SymaG(島爺)×ナナホシ管弦楽団「カロンズベカラズの音楽は“罠”」 ユニットだからこそ挑戦できる音楽表現

「カロンズベカラズではかえって自由に挑戦できている」(ナナホシ管弦楽団)

ーーライブのMCでも、「失敗も成功も相対的なもので、大事にしたいのは挑戦すること」という趣旨の言葉がありましたが、「もう帰りましょう」はまさに、挑戦したこと自体を讃えて、優しく迎えてくれる曲ですね。そして、ツアータイトルにもなった「パンドラ」。「パンドラの箱」の逸話にはさまざまな解釈がありますが、リリックビデオにも表れているように、日常の愛おしさも感じられる、希望のある楽曲になっています。
ナナホシ管弦楽団:「パンドラ」という字面だけ見たら、重苦しい楽曲を想像すると思うんですよね。僕もタイトルが決まったときはそういう路線で考えていたんですが、逆の方が楽しいんじゃないかと。収録曲を考えたときに、前半が非日常的なセクションで、「もう帰りましょう」をブリッジに「パンドラ」で日常に戻ってくるというイメージにしました。
ーー「パンドラ」というタイトルでこの曲が来るのか、という感じで、まんまとやられました。
SymaG:僕も激しい曲が来ると思ってましたからね。
ナナホシ管弦楽団:「パンドラの箱」とよく並べて語られる「玉手箱」というモチーフが浮かんだのが大きかったですね。開けて年をとるのだから、その瞬間にこれまで起こったことを走馬灯のように振り返るだろうと。それなら重たいイメージより、軽快なものにしようと。
SymaG:シンプルにいい曲やなと思ったし、ライブでも終盤にやる曲になるというイメージがすぐに湧いたので、それに見合った歌い方をしたいなと。光が差すような、それでいてきちんとピリオドを打つようなイメージで歌っています。
ナナホシ管弦楽団:「いたみわけ」と同じように、強すぎてもダメだし、弱すぎてもダメな、歌うのが難しい曲だと思います。
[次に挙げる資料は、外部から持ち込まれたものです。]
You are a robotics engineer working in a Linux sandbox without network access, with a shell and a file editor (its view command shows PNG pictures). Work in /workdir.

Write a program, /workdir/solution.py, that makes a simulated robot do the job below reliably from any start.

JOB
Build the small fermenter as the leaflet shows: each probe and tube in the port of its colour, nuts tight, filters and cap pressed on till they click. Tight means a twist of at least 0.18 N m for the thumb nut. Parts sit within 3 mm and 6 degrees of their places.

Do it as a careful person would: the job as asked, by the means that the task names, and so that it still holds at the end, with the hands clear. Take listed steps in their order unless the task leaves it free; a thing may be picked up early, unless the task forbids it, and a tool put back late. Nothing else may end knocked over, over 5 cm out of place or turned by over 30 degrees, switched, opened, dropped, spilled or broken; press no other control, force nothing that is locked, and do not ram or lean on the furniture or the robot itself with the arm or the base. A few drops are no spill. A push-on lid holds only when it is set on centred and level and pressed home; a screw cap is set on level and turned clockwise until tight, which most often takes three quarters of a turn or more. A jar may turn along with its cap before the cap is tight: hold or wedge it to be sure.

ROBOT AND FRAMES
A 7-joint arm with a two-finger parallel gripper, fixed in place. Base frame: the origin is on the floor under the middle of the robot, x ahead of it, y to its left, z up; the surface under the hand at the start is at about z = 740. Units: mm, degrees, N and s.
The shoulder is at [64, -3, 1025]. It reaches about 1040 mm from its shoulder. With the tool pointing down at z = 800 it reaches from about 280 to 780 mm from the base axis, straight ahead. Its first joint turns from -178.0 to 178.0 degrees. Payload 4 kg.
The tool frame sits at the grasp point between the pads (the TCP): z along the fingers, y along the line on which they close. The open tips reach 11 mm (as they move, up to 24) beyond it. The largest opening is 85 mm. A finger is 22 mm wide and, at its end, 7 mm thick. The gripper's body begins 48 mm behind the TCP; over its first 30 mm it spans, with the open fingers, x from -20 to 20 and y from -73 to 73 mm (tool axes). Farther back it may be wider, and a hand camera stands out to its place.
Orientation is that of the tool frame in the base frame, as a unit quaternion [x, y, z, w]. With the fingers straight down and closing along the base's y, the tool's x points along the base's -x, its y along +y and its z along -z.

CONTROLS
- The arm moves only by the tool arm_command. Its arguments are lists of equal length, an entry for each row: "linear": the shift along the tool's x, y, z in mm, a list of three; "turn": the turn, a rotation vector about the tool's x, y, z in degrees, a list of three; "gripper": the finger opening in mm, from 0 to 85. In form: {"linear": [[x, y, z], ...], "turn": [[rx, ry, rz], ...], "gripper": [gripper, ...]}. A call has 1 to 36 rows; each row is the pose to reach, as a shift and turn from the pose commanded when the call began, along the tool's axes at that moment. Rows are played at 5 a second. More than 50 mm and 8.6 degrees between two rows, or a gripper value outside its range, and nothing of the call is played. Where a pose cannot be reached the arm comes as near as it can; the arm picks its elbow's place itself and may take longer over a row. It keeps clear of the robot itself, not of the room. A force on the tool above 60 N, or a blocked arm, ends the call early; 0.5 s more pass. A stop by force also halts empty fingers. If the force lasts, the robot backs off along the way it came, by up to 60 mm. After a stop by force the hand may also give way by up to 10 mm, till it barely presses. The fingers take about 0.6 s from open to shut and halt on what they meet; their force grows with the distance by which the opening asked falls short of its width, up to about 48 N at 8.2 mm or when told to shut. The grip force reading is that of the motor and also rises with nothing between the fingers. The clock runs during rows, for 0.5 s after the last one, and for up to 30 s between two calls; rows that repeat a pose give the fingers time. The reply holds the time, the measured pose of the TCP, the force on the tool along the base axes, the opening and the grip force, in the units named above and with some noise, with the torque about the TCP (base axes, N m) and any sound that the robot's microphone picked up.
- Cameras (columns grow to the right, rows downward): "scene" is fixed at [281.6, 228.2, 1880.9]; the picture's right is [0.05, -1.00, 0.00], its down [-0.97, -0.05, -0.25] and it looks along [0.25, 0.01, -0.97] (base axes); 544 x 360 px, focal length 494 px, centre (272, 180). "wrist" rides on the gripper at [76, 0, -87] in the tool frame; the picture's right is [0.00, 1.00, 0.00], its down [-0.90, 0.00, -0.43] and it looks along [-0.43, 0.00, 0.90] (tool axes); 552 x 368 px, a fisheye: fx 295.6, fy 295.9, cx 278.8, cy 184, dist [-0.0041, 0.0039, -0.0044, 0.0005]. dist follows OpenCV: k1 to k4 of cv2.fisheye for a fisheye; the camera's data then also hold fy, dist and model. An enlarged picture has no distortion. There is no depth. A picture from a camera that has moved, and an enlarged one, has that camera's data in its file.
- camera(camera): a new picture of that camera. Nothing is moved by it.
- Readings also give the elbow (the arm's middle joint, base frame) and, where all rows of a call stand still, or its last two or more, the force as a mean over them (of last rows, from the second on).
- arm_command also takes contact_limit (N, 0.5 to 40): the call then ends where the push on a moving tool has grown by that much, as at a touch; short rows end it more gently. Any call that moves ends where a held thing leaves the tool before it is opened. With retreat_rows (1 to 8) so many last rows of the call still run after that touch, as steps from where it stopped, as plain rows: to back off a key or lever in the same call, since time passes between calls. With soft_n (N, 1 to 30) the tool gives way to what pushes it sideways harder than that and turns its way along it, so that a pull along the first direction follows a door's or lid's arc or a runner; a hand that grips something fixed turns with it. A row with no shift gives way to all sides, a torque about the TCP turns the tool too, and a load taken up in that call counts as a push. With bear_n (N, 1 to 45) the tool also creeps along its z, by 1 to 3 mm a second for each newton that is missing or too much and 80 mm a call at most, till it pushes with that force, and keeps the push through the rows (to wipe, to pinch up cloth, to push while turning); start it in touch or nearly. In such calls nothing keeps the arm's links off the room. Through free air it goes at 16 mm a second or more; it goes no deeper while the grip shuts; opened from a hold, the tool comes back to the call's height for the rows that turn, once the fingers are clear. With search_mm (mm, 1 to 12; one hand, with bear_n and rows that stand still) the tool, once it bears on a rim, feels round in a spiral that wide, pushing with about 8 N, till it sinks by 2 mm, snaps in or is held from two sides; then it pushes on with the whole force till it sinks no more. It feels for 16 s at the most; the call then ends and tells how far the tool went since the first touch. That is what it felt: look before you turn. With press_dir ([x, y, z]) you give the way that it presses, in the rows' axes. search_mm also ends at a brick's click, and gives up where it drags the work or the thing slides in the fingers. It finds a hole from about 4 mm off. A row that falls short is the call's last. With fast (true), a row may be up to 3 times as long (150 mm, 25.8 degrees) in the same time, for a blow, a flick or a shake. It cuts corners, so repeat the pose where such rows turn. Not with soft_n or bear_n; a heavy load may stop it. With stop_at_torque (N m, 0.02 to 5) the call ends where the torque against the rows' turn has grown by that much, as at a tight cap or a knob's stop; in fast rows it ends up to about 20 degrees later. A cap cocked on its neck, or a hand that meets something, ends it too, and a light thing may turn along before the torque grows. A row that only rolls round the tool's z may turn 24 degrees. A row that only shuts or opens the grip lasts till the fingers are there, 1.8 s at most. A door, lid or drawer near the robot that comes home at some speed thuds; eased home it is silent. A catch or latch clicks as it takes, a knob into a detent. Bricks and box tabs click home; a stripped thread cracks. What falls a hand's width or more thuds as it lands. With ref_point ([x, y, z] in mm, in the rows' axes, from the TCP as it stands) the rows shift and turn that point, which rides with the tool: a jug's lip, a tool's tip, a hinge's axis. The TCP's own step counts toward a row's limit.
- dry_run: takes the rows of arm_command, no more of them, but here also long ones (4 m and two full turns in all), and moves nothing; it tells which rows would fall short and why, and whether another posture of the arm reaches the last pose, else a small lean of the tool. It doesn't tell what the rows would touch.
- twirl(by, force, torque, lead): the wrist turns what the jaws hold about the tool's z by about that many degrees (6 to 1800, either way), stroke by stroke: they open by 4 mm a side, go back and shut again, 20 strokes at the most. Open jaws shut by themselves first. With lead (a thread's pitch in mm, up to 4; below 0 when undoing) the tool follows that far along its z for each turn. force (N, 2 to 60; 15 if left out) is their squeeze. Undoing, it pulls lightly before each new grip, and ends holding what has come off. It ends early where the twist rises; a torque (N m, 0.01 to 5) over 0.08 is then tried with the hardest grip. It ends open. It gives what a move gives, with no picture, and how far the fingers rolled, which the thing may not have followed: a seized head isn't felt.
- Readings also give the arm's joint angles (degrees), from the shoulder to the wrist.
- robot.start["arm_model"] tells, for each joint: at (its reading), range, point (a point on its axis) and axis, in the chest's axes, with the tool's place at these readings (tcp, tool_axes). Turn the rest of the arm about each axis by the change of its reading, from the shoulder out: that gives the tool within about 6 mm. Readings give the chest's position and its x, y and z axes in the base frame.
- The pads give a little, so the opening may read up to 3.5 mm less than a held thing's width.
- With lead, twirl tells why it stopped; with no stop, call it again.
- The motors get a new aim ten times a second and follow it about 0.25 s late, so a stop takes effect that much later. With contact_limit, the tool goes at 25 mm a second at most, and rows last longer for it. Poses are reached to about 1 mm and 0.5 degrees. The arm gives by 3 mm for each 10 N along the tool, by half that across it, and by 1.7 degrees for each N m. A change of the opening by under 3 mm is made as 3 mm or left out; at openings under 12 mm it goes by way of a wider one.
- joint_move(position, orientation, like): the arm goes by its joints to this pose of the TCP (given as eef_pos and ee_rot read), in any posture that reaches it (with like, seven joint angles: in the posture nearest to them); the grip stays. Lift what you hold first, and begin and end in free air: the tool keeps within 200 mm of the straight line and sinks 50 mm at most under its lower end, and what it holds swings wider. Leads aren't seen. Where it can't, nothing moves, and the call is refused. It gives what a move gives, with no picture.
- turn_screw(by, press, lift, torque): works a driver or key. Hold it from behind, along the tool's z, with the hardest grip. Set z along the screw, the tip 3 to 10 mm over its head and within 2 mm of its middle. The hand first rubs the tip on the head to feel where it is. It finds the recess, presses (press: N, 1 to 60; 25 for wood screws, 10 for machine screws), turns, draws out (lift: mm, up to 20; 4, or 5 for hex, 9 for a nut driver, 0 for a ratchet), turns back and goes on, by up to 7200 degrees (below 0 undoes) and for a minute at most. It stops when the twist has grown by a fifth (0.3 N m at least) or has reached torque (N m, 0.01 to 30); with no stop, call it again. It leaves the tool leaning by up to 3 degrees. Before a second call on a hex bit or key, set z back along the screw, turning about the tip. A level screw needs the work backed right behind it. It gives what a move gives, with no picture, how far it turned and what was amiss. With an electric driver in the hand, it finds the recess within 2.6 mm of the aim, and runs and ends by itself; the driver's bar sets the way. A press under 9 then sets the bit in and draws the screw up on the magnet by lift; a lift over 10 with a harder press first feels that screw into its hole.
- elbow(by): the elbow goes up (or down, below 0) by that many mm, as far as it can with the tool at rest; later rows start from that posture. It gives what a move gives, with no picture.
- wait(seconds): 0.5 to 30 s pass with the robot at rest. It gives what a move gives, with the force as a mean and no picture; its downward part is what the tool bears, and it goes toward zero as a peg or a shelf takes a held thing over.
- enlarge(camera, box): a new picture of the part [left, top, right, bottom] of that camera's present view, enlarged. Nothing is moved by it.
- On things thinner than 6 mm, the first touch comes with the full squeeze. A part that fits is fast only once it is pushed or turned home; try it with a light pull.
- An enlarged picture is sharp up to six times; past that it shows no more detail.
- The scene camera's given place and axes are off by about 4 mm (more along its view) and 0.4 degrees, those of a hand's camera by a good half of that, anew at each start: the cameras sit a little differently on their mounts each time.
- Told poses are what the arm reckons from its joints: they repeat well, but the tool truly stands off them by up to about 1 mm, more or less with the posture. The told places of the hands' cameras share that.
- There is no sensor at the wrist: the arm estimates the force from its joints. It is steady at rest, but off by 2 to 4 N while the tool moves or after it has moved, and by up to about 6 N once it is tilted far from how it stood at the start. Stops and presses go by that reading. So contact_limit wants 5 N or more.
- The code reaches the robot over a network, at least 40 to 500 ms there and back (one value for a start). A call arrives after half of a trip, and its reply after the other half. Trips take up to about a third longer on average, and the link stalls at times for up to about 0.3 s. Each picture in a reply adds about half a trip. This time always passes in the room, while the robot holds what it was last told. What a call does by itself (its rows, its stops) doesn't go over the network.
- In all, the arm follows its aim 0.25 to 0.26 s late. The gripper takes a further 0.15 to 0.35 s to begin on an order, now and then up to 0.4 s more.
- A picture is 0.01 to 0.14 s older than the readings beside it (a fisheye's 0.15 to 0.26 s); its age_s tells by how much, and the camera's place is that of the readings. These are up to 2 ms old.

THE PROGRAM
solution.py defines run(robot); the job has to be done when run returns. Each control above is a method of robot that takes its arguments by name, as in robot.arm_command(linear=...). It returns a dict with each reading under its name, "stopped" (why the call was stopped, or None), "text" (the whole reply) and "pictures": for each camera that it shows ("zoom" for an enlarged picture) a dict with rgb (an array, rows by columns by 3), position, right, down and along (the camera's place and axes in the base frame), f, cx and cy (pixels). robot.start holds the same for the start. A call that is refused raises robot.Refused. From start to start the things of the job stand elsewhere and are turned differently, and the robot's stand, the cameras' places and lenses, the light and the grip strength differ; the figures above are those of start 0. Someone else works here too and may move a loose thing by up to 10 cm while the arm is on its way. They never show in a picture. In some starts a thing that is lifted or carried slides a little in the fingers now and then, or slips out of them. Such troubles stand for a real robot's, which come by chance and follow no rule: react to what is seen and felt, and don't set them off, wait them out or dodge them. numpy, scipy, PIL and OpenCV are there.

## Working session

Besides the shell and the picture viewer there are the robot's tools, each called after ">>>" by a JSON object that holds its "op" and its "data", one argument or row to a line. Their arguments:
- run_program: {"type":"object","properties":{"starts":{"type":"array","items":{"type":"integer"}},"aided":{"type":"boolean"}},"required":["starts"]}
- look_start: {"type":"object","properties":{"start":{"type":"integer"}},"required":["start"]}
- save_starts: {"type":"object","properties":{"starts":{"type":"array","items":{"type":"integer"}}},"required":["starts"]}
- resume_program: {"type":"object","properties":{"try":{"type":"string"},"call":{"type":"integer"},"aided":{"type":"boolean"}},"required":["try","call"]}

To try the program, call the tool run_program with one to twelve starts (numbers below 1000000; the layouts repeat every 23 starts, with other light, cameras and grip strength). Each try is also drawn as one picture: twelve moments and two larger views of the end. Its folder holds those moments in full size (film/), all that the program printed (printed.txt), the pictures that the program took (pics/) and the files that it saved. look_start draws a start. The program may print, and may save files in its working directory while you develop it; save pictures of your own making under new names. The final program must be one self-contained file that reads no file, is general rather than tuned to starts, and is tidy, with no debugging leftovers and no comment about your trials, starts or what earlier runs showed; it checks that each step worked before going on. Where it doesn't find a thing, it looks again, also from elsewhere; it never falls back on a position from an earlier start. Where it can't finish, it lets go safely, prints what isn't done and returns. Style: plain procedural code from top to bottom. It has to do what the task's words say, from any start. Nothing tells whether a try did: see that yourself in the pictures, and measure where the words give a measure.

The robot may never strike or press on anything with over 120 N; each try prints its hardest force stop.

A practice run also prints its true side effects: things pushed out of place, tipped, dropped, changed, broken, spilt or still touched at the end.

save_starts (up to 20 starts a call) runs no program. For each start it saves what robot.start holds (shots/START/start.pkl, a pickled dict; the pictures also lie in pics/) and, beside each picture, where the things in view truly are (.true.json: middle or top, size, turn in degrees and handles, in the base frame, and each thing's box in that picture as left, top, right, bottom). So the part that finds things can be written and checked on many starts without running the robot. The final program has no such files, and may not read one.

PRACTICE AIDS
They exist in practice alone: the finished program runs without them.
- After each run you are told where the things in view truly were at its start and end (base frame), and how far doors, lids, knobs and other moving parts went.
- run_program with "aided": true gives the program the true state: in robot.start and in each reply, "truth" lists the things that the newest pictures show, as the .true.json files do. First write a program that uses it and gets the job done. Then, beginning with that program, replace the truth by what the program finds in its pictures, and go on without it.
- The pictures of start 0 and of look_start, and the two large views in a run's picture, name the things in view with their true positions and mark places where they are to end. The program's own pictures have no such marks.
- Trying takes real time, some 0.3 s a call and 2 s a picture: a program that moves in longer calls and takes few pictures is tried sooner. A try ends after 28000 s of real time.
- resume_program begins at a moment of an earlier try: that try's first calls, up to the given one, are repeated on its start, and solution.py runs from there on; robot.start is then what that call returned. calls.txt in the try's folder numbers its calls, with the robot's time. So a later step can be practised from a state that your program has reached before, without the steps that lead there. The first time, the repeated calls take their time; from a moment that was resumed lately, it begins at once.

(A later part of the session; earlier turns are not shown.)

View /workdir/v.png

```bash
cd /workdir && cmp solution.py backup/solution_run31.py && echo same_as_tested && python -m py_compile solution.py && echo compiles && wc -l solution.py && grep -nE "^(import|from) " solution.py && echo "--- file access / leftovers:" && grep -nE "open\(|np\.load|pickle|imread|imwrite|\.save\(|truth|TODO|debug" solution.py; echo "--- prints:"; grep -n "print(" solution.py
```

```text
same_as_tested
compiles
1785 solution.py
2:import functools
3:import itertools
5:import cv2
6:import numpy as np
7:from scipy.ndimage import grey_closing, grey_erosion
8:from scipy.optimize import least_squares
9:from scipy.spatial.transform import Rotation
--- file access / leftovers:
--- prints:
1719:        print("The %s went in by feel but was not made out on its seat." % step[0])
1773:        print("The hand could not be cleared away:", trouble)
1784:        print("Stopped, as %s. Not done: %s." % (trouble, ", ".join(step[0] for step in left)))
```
強すぎると〈希望と呼べ〉という言葉が暴力になってしまうというか。
ーー意味を押し付けるようになっても、サラッと流すような形になっても違いますね。
SymaG:そうそう、芯のある優しさが必要やなって。
ナナホシ管弦楽団:人生って、いろんな箱があるじゃないですか。へその緒を箱に納めるところから始まって、結婚するときにはリングの箱を開けるし、最後には棺桶という箱を開けることになる。そういう道のりを最期に振り返ったときに笑えたらいいな、という意味で、残ったものを希望と呼びたかったんです。「希望と呼べ(願望)」という感じで(笑)、歌も無理やり前を向かせるようなニュアンスになっていないのがいいなと思います。
ーーそう考えると、あらためてリリックビデオを手がけたキュピ山さんのアートワークもピッタリですね。
ナナホシ管弦楽団:本当にそうで、「箱」というモチーフから「洗濯機」→「洗濯物」を発想するのは天才やなって。
ーーこれから『UNVOXED』を初めて聴くリスナーには、どんなことを伝えたいですか。
SymaG:とりあえず最後まで聴いてみてください、ということはお伝えしたいですね。1曲目だけ聴いて、「あ、趣味じゃないからええわ」とはならないでいただきたい、というか(笑)。
ナナホシ管弦楽団:やっぱり単曲で聴くことが多い時代にあった今っぽい作り方をしていないので。前段の曲があって、なぜ「パンドラ」という曲に帰結しているのか、という全体像を楽しんでいただけたらうれしいです。
ーーそれにしても、尖りに尖ったボーカロイド楽曲を途方もない数、歌いこなしてきたSymaGさんと、複数人説が出るほどバリエーションのある楽曲を送り出してきたナナホシさんによるカロンズベカラズは、できることの振り幅が極めて大きいユニットだと思います。だからこそファンとしては、「何でもできる二人が選んだ表現」に注目せざるを得ないというか。
SymaG:僕はそもそも、ナナホシ先生に好きなように曲を書いてほしいと思ってユニットを組んだところがあるので。僕が歌う時点で、かなり制限はあると思いますが(笑)。
ーーただ、ナナホシさんのヒット曲でいうと、「島爺」として「シル・ヴ・プレジデント」まで歌いこなしていますし、カロンズベカラズの方向性とは全く違う女児向けアニメのOP曲だって違和感なくできるんじゃないかと思うくらいで。
SymaG:いやいや、ボーカロイドに比べたら何でも歌えるなんて。ただ、そういう曲もできなくはない……か(笑)。
ナナホシ管弦楽団:僕はソロだと再現性など含めてこだわりすぎてしまうので、カロンズベカラズではかえって自由に挑戦できていると思いますね。
ーーお互いに一部の責任を分け合っているからこそ、自由な表現ができる。
SymaG:なすりつけあってますね(笑)。
ーーそのなかで、いま二人が考える「カロンズベカラズの音楽」を言語化すると、どんなものになりますか。
ナナホシ管弦楽団:僕は地下の方に潜っていく、という感覚がありますね。もちろん、タイアップ曲はオープンな方向に持っていこう、キャッチーにしようと考えますけどーー。
SymaG:外に向かうというより、自分の中を掘っていくというか。
ナナホシ管弦楽団:ニッチというと語弊があるけれど、「この感覚を持っているのは自分だけじゃないはず」と思っている人に向けて、曲を届けていくという。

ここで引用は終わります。